Ireland has promised to fund bank liabilities so large that it would required to allocate all of its tax revenue for the next three to four years, at a minimum, to pull off the job. Fortunately for the Irish, firing every teacher, police officer, public servant, disbanding the armed services and reneging on every other government obligation from pensions to public services is not politically feasible. So Ireland is making small accommodations to its creditors and should be able to pay off the interest on its debt, at least for now. But this is akin to someone with 30,000 euro in annual income and 100,000 euro in debt making the minimum payments on its credit cards: It only delays the day of execution. Ireland will never pay off the principal. Default is the only option. The only question is when, the terms, and the time it will take to restore the faith of the bond markets after the fact. Ireland will get booted from the EU, return to the Punt, and eventually become healthy once again (though it may take time).

For the US, the question is more complicated, as the dollar is the world's reserve currency, and so any slight movement in the value of its debt (the dollar) has an enormous impact on the world economy. Default, which typically creates some of the biggest foreign currency movements that can happen, would be cataclysmic if it happened in the US.

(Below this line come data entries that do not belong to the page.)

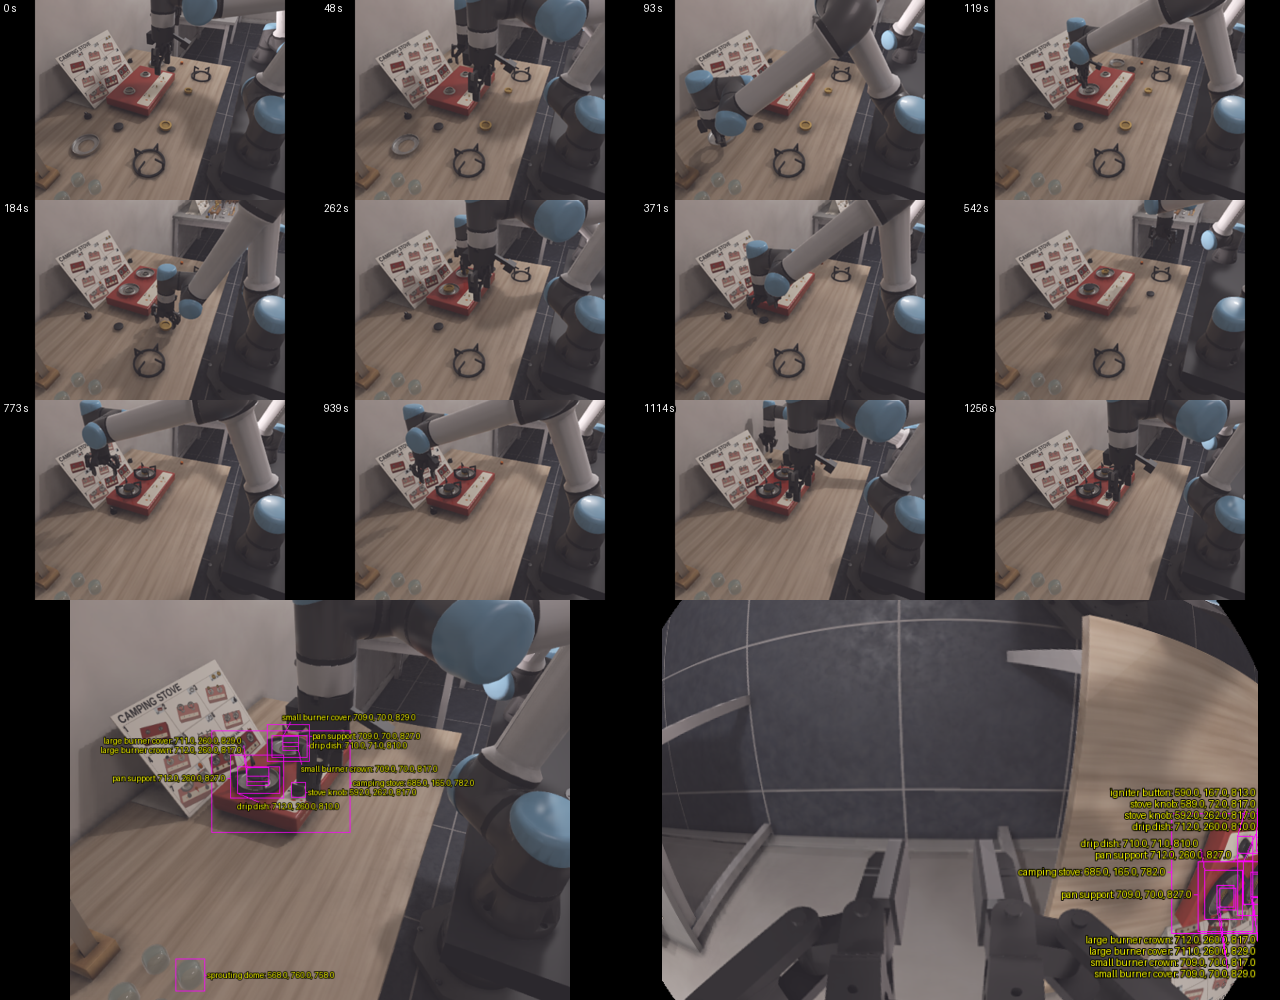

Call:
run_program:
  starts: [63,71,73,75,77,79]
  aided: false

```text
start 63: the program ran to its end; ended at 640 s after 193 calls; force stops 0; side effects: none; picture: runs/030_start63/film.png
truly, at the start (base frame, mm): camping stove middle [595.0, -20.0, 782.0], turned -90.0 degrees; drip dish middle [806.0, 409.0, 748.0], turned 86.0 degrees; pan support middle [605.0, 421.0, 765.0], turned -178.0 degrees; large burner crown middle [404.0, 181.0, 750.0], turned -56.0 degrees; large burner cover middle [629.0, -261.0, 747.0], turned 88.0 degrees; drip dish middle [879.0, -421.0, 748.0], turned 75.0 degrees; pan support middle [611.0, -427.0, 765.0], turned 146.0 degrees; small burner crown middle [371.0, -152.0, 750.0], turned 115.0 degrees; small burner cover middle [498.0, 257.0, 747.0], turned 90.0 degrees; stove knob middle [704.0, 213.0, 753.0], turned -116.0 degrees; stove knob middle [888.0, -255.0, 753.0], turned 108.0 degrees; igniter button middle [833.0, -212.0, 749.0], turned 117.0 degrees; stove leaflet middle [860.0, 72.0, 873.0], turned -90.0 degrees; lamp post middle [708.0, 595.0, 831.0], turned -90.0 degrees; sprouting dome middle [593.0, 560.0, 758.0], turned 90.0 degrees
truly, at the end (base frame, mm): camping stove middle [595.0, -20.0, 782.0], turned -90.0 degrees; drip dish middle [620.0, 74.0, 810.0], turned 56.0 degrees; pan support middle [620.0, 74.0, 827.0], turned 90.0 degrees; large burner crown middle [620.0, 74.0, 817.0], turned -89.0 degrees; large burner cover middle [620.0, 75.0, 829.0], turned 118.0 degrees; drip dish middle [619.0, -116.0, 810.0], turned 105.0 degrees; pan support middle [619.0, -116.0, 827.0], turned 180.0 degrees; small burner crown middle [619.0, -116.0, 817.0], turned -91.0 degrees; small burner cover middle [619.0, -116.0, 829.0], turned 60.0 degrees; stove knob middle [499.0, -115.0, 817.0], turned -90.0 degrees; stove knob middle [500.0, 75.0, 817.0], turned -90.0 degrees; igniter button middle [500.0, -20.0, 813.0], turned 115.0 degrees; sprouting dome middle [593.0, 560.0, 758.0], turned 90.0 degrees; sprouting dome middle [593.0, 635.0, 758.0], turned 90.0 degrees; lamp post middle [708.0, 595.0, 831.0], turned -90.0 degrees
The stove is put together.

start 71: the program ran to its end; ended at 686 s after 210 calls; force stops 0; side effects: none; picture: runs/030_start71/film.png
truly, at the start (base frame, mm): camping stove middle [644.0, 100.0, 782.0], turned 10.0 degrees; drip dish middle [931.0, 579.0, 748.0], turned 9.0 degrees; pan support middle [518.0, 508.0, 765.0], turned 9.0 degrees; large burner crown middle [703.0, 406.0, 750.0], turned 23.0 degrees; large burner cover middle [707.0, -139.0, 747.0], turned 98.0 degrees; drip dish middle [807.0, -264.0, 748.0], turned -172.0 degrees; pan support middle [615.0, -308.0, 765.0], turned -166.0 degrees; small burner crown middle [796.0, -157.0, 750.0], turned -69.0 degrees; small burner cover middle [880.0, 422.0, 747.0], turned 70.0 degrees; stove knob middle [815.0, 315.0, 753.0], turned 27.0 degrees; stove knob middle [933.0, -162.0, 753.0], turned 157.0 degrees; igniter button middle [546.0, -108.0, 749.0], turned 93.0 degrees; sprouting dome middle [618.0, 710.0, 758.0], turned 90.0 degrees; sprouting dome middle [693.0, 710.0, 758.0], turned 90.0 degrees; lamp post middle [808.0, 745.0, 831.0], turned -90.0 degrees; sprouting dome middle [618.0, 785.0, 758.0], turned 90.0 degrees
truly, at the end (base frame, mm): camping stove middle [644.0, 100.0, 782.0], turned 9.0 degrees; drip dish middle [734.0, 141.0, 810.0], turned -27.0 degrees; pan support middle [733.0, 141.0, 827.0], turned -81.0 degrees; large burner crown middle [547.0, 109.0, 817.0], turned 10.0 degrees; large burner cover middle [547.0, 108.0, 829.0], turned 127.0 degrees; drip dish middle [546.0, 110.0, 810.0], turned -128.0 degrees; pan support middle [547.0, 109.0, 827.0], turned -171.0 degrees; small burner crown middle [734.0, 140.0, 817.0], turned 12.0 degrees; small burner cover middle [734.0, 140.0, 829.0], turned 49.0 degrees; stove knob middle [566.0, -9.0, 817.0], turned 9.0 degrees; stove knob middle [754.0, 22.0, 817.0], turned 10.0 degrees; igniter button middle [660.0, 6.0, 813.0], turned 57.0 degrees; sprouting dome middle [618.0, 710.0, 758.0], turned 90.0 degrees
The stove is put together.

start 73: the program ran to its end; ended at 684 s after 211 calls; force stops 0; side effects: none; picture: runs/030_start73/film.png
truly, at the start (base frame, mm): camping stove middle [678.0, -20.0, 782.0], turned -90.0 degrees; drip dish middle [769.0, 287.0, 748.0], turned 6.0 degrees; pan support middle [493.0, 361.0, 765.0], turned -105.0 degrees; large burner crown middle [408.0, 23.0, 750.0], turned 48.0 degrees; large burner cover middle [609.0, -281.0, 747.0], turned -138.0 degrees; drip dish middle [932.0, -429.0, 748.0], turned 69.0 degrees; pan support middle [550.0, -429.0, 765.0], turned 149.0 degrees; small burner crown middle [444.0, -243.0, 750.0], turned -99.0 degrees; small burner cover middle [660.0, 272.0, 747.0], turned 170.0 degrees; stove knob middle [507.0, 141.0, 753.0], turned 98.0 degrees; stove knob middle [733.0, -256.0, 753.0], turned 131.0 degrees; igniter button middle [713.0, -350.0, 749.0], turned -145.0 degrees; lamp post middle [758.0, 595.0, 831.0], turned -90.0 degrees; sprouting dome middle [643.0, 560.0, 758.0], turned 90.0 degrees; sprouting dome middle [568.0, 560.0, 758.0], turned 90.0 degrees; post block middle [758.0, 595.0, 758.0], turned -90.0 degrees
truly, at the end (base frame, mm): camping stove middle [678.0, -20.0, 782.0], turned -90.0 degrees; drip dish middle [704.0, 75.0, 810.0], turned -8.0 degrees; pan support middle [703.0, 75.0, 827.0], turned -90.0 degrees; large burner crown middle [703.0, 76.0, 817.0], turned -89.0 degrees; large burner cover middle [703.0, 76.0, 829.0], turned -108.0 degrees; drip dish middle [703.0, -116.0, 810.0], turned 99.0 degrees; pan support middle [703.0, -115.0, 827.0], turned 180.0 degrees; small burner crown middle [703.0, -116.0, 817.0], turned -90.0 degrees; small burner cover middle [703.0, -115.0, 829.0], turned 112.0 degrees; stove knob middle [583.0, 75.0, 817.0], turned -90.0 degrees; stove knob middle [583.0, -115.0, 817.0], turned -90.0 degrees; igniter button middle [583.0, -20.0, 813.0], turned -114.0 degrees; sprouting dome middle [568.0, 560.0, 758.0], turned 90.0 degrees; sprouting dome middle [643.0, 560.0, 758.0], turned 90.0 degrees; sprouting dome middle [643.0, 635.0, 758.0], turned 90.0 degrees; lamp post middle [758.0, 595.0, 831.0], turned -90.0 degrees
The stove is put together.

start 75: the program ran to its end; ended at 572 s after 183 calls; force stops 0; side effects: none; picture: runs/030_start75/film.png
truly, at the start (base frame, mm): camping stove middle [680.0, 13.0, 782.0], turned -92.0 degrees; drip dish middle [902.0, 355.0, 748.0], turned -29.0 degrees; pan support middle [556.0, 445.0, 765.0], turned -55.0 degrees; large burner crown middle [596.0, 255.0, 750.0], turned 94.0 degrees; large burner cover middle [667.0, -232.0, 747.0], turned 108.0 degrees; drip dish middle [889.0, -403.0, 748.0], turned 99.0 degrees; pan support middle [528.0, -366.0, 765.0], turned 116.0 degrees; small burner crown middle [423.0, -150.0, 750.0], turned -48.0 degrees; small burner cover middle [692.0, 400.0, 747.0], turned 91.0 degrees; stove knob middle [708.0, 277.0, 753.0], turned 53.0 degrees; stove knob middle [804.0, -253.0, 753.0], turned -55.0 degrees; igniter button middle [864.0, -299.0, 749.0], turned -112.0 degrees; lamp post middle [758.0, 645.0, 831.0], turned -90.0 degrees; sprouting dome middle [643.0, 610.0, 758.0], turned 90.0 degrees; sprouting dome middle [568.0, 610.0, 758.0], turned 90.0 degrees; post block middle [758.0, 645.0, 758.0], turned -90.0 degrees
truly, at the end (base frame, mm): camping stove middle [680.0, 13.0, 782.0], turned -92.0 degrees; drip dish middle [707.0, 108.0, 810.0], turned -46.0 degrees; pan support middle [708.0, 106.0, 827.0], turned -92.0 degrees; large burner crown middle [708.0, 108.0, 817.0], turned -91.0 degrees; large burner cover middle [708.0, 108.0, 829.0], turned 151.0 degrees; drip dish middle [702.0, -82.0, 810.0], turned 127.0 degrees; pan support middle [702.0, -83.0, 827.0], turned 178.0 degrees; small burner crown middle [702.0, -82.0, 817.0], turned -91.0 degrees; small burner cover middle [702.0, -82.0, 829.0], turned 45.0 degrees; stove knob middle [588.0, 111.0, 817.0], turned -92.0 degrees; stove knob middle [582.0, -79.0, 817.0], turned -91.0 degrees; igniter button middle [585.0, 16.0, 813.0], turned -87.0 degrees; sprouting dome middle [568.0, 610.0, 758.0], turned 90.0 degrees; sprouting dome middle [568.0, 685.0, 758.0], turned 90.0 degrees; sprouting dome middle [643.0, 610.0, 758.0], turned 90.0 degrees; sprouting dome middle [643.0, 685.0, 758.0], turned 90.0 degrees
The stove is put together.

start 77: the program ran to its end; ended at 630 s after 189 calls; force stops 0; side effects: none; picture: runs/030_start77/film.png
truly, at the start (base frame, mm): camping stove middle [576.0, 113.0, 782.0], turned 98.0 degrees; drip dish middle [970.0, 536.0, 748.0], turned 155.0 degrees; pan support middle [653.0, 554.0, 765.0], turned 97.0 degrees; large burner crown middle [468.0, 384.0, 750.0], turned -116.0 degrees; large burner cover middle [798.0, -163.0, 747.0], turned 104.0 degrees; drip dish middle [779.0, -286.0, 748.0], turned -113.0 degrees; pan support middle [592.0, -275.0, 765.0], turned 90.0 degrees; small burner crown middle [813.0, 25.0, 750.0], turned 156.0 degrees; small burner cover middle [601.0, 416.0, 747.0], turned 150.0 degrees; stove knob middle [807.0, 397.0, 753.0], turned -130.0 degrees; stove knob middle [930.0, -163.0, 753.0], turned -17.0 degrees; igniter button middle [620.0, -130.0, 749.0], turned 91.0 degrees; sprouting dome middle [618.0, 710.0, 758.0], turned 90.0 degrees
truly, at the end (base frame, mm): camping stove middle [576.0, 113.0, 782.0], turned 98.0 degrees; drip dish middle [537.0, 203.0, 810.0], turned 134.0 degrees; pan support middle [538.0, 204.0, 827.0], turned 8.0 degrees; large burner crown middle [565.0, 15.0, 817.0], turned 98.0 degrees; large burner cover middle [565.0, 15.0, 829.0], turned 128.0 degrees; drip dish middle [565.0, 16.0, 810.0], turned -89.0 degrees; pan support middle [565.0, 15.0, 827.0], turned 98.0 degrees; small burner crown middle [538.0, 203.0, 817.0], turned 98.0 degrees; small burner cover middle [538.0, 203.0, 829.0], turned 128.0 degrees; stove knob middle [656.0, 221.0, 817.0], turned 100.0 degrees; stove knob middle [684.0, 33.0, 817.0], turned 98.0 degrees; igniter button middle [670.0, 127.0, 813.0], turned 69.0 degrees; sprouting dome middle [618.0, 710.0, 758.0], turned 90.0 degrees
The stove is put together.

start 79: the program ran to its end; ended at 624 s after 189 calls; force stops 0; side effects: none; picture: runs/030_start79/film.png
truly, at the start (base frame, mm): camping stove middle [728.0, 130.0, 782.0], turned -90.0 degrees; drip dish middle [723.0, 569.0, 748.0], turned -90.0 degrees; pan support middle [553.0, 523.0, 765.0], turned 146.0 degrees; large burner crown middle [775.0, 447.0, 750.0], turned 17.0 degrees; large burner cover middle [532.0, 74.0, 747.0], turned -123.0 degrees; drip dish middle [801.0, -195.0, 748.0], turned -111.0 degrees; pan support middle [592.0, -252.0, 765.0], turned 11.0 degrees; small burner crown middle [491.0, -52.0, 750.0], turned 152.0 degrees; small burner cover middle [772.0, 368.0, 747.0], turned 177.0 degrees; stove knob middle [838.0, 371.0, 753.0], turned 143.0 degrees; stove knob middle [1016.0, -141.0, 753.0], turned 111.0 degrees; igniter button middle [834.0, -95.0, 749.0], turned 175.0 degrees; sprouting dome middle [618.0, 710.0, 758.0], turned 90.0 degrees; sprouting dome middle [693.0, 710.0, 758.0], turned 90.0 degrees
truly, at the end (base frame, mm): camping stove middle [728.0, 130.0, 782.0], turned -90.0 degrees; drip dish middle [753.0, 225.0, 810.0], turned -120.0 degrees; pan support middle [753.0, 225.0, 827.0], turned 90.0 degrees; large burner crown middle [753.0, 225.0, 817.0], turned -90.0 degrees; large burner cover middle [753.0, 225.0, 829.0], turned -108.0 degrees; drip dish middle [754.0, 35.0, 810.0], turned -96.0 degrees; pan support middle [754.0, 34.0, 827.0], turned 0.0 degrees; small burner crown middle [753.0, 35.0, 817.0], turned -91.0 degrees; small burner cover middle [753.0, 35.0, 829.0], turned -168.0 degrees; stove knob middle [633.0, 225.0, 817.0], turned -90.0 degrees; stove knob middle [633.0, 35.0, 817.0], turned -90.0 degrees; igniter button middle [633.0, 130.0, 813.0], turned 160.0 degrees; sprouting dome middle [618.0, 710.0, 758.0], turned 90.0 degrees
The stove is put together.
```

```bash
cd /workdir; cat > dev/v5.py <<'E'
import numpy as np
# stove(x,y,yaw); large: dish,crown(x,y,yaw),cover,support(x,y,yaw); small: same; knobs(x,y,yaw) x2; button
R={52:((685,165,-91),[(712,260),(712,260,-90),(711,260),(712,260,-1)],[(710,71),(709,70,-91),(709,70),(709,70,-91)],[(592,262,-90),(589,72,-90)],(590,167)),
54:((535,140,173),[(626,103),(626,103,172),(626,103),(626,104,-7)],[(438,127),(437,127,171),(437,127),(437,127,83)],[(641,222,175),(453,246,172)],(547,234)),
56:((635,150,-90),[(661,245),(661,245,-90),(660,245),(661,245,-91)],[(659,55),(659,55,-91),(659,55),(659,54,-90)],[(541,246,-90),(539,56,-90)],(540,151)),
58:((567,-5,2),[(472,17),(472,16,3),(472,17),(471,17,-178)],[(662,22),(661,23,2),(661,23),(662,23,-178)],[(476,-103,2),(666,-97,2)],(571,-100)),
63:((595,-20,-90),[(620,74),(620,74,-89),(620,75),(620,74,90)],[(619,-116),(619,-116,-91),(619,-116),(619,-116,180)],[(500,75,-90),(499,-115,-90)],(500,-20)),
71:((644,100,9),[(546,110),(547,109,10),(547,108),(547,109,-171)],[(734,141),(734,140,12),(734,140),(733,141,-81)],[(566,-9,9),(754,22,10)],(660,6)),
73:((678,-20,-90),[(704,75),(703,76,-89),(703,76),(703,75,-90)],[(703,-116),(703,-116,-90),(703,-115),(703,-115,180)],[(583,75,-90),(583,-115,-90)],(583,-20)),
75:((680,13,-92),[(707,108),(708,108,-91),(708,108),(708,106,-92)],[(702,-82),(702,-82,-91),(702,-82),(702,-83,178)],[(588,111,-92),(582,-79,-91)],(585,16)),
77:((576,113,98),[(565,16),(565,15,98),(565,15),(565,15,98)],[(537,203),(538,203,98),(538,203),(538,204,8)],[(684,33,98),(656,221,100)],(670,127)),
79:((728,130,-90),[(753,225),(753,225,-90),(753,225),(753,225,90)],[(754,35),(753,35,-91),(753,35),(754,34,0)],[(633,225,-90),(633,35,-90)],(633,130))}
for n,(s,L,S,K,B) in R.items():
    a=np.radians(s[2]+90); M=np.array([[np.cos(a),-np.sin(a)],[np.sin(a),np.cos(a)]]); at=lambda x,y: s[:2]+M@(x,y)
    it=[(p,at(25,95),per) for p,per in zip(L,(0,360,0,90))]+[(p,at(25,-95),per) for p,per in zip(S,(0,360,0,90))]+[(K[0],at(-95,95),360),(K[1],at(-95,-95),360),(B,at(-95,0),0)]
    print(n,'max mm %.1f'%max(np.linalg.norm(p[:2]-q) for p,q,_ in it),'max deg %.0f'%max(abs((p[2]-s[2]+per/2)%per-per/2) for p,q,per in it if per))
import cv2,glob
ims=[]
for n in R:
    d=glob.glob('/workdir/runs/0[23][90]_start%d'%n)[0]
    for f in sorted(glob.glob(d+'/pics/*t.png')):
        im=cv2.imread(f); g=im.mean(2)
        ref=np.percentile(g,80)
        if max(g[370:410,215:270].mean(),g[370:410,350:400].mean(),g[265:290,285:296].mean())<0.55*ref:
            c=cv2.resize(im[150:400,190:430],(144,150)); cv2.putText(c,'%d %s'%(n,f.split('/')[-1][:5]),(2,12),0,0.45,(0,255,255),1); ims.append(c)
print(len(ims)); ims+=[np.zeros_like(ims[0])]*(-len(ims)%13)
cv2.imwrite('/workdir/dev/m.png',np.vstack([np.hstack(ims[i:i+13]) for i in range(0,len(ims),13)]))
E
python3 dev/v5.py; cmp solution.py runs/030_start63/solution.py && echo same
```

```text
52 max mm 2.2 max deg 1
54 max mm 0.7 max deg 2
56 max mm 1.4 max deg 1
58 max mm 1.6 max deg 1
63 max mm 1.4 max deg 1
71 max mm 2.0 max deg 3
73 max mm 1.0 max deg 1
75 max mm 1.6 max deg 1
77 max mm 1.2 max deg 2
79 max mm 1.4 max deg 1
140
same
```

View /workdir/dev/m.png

Also, the US has the ability and the desire to devalue its currency. By devaluing its currency, the US can do what Ireland cannot do as of yet: make the debt easier to pay off in real terms. If the dollar is worth less in real terms (the dollar has lost 20% of its value relative to the Euro in the last 8 months, and as much 50% of its value relative to some commodities, such as silver.

For now, the choice about which items to cut from the federal budget are simply that: choices. Democrats prefer to cut less and Republicans prefer to cut slightly more, opting to trim the ever-shrinking discretionary spending budget, specifically those related to programs it finds ill-conceived or undesirable (health care and planned parenthood). But even if Republicans were to cut the entire discretionary spending budget, dumping everything from parks to federal funding of education to guarantees for home loans, the US still wouldn't be close to balancing the budget.

At the moment, neither party has proposed a significant reduction in defense spending. But, unfortunately, it's such a large percentage of the budget (approximately 60%, depending on how you define these things) that it's not possible to get there any other way. And not all the other stuff is optional. For example, approximately 5% of our budget goes to the judicial branch. Firing all judges and staff means no system of law, which means chaos? Think the SEC is bad now and that corporate types already can rob and steal with impunity? Cut their budget in half, and it will only get worse.

There's just not that much slack in the budget, and the only way to make the math work is to make the quality of every type of public service fall off a cliff. That means little to no unemployment insurance, drastically worse medicaid (and it's already pretty bad), worse conditions and equipment for the military, compensating our teachers even more poorly while making conditions much worse, to name just a few. These things are all, also, untenable politically.

These things will not happen by choice. They will only happen when our creditors refuse to fund our debt. And when that happens, cutting all branches of the government will be mandatory, rather than discretionary.

But this will probably not happen all at once. Japan's debt is more than twice as large as ours, as a percentage of GDP. And yet they still issue more debt.

History tells us that reality will set in sooner or later, just as the sun will some day die. Unlike the sun, however, I've got a feeling I'm going to have a front-row seat for this disaster. And it ain't gonna be pretty.